Development took place in four stages. During the first phase (1989–1992), CAPM sold the old docklands on the western end of the port, initiating the redevelopment process and covering initial project costs. In 1991, the city and Society of Architects signed an agreement to facilitate the Puerto Madero National Ideas Competition. In 1992, the three winning teams collaborated to create the Draft Urban Project for Puerto Madero. The redevelopment required a new subdivision geometry that would allow for construction without requiring the demolition of valuable landmark structures. Many of the historical port buildings, such as the warehouses, would be restored with new functions, thereby combining valuable historic patrimony with new development.
During the second phase (1993–1995), the winners of the Ideas Competition were awarded the master plan contract. The original proposal called for the development of 1.5 million square meters of floor area concentrated in a central location to help revive the downtown. With a 20-year horizon, the plan comprised commercial activities, cultural and recreational facilities, cafes, restaurants, amenities, professional studios, and medium-sized commercial activities (e.g. printing, packaging, and storage companies), which the 16 renovated former port warehouses could adequately accommodate.
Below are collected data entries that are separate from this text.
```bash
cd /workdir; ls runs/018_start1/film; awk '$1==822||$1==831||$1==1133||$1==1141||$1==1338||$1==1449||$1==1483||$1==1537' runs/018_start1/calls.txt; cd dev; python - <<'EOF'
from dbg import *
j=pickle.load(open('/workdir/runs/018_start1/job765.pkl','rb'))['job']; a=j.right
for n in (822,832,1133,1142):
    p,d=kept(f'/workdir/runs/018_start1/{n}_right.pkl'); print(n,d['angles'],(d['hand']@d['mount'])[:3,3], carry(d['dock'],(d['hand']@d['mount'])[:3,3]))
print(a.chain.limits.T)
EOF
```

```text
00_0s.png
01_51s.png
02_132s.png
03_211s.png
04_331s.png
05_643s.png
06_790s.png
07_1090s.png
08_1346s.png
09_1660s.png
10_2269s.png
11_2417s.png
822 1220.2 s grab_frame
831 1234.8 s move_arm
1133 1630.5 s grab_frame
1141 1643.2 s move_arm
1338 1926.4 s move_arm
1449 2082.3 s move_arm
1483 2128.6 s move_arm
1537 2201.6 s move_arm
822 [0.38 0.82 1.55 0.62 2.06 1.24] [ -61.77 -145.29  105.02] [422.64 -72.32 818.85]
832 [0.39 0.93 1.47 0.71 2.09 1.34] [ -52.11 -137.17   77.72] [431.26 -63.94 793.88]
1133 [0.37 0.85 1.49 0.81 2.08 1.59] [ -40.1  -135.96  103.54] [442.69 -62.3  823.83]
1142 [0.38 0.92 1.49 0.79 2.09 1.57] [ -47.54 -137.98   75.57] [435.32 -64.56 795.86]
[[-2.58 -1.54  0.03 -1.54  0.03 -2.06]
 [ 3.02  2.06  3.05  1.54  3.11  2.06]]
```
Provisions for green space, to compensate for an observed deficit in the extended city center, included a metropolitan central park, ecological reserve, and rehabilitated southern esplanade. Given the original assumption that office buildings would predominate, the number of anticipated dwelling units was to be fewer than 3,000. (Residential use experienced higher demand, however, leading to approximately 11,000 dwellings units today.)
During the third phase (1996–2000), most of the public works were built, and project expenditures peaked along with land sales. Throughout this phase, the cost per square meter of construction did not vary significantly, oscillating from around $150 to $300 per square meter up to the end of the decade. (Note: All prices are in U.S. dollars.) By this third phase, the investor profile had evolved from an initial pioneer group of small and medium firms that faced high levels of risk (1989–1993) to large firms that invested in proven products. By 2001, there was little public land left to sell, and the public corporation had enough liquid assets to complete the public works required by the project.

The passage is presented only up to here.